Here’s a look at some recent developments in the additive arena we saw last fall at EuroMold that can allow you to create things much more expeditiously than you otherwise might. . .
Double beaming it. The SLM 500 HL is a selective laser melting machine for additive manufacturing operations that increases throughput though the use to what the company describes as “unique double beam technology.”
That is, instead of using a single laser to melt the metal powder, there are two fiber lasers deployed, one 400 W and the other 1,000 W. They can work at the same time, independently or in parallel. This helps account for faster part build. The scan speed is 15 m/sec. The build speed is 70 cm3/hr.
The build chamber measures 500 × 280 × 325 mm.
The SLM 500 HL is available from SLM Solutions GmbH (slm-solutions.com).
Clean sheet of paper—and then some.

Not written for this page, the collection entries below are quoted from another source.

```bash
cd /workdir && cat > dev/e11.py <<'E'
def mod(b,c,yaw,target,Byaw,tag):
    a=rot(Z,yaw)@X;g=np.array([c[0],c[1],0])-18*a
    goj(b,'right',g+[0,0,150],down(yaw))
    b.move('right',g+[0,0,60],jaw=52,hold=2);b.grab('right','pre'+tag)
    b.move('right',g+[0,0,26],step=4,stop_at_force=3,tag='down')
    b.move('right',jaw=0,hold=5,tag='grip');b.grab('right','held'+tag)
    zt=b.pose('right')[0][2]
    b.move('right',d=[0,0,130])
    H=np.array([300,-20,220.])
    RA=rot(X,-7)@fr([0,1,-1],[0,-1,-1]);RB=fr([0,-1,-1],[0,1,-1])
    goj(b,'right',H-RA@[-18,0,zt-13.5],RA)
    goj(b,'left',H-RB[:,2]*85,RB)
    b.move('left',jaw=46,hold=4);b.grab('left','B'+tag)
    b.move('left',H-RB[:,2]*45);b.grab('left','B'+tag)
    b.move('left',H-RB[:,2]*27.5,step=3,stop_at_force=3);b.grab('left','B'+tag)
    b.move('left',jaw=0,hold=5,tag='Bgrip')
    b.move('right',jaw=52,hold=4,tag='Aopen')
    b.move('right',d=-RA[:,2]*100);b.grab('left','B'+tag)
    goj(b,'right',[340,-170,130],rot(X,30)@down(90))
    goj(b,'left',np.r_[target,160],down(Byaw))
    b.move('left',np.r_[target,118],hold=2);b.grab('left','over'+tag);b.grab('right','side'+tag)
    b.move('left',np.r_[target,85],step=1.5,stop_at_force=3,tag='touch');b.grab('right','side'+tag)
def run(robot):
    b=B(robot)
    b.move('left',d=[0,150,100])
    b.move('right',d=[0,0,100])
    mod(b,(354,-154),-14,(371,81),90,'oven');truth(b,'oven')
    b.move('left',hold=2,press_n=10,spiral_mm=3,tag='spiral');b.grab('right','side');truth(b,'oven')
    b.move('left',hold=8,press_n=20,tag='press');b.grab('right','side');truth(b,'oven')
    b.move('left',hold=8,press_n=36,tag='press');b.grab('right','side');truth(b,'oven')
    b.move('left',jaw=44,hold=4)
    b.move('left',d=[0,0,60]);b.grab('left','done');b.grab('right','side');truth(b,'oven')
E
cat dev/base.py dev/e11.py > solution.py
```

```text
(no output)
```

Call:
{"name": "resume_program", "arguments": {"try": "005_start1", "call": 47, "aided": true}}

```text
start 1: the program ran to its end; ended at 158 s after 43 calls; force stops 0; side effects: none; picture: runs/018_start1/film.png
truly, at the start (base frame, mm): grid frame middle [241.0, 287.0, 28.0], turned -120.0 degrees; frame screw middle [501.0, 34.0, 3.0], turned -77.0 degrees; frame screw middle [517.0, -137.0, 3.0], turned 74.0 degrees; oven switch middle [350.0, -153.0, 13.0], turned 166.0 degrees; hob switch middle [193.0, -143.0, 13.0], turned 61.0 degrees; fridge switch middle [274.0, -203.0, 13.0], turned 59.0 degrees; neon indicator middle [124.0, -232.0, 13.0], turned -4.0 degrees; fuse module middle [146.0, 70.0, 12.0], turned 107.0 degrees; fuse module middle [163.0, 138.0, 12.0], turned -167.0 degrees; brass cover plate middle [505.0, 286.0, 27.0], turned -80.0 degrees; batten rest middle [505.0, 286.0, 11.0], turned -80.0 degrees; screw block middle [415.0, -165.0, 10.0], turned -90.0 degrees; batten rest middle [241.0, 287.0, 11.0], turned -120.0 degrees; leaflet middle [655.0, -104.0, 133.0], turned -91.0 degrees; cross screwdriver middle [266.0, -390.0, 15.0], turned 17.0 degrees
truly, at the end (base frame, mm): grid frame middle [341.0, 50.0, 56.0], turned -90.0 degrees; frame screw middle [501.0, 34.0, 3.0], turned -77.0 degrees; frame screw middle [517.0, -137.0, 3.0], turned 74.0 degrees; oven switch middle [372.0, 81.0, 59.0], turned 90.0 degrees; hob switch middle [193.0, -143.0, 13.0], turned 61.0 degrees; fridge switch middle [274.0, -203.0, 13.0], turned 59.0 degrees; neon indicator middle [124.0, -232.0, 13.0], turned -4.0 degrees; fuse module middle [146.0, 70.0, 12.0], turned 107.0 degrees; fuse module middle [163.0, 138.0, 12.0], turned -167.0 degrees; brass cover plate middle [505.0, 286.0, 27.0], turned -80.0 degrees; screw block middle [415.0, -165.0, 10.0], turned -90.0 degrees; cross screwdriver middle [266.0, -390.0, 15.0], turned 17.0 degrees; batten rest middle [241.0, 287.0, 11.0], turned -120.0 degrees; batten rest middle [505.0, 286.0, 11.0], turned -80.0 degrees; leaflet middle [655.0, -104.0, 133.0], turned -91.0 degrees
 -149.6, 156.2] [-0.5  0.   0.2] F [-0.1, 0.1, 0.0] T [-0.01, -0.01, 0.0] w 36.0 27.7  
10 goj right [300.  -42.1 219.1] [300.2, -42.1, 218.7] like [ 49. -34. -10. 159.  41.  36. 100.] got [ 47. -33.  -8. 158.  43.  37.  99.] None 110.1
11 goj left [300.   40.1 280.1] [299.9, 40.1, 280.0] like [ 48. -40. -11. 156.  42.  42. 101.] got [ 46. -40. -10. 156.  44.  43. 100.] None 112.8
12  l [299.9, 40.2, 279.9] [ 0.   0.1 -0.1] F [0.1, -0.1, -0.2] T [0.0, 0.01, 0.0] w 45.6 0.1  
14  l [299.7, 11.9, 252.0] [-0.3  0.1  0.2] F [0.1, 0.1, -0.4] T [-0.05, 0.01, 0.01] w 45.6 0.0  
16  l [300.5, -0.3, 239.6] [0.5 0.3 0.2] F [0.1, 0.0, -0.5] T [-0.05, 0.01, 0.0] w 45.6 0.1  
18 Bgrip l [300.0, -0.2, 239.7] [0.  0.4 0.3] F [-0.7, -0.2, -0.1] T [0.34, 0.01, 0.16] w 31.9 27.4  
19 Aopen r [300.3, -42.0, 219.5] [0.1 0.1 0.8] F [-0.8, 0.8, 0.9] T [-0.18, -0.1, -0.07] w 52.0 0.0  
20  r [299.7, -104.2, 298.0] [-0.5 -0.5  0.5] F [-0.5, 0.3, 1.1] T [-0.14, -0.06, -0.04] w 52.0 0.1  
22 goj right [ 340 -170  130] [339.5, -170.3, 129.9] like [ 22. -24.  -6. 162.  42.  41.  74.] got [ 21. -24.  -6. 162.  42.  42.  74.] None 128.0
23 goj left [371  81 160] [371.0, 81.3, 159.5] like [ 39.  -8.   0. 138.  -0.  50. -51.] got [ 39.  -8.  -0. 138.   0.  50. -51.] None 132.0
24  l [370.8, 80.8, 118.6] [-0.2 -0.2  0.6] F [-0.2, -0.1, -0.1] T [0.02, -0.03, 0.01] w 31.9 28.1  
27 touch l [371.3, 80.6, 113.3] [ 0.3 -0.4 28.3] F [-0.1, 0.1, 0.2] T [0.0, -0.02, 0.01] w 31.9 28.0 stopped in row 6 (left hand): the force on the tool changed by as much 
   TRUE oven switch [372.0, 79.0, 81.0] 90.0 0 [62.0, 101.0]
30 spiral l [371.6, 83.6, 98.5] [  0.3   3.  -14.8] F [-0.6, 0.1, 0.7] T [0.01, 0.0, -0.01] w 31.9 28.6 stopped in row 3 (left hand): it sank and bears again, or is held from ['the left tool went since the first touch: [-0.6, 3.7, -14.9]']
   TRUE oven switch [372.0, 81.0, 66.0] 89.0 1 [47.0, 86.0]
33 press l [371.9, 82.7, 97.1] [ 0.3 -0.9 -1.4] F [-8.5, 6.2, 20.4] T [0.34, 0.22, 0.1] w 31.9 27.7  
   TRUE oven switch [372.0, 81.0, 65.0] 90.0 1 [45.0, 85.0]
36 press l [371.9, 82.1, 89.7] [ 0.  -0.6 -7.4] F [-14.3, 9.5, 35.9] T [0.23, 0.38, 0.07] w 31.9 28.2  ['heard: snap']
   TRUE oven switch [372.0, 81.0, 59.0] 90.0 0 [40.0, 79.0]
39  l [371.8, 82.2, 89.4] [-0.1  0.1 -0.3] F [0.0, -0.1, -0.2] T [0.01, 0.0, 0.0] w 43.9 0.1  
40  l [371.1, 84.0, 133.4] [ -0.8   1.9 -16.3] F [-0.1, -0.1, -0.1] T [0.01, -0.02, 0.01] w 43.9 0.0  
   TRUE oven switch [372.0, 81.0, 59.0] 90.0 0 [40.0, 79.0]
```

While some people talk about making 3D printing widely available, one company with technology that really facilitates accessibility is Mcor Technologies (mcortechnologies.com).
That’s because the build material that is used in its new IRIS system for creating photo-realistic 3D models measuring as large as 9.39 × 6.89 × 5.9 in. is paper. As in the paper you can buy by the ream at your local office supply store.
And when you’re thinking about “printing,” your first notion is that of putting ink on paper, and that’s part of the process involved in creating models with the IRIS system.
That is, the company actually developed a special ink for the system that permeates the paper and the sheets are printed on both sides so that the colors on all surfaces of the parts (the company claims IRIS “prints in more than one million hues simultaneously”) are true to the as-designed model.
The sheets of paper are glued together with a water-based adhesive, and the shapes are cut into the paper as required by the model (the positioning on the blade is 12 microns; the file formats for printing are STL, OBJ, and VRML).
Dr. Conor MacCormack, co-founder and CEO, says that this paper-based approach is “20 to 30 times cheaper than plastic.”
What’s more, the models can be disposed of in a recycling bin.
Is additive the right way to go? Additive manufacturing (AM) specialist company Materialise (materialise.com) has developed a rather clever way to determine how well suited a part being designed is to AM. Explains Bar Van der Schueren, executive vice president, the 3DPrintBarometer application (3DPrintBarometer.com) asks five different questions about the part, each question having a continuum between small and large, simple and complex, few and many, and use.
• Part size: from a ping pong ball to a space hopper (one of those toys that a child sits on and bounces)
• Part complexity: from no undercuts to impossible to mold in one piece
• Project value
• Series size: from 1 to over 10,000
• Purpose: from functional to visual
Make the selections and the application processes the information. The result is expressed in a percentage of how well the part lends itself to 3D printing.
Bigger parts done in one. According to David Reis, CEO of Stratasys (the company that is the result of the merger between Stratasys and Objet; stratasysfora3dworld.com), there are some 14 million CAD seats in the world, of which some five million are 3D CAD. There is a conversion of about 1 million seats of 2D to 3D annually. So, he concludes, there is a greater demand for 3D printers as designers go more 3D.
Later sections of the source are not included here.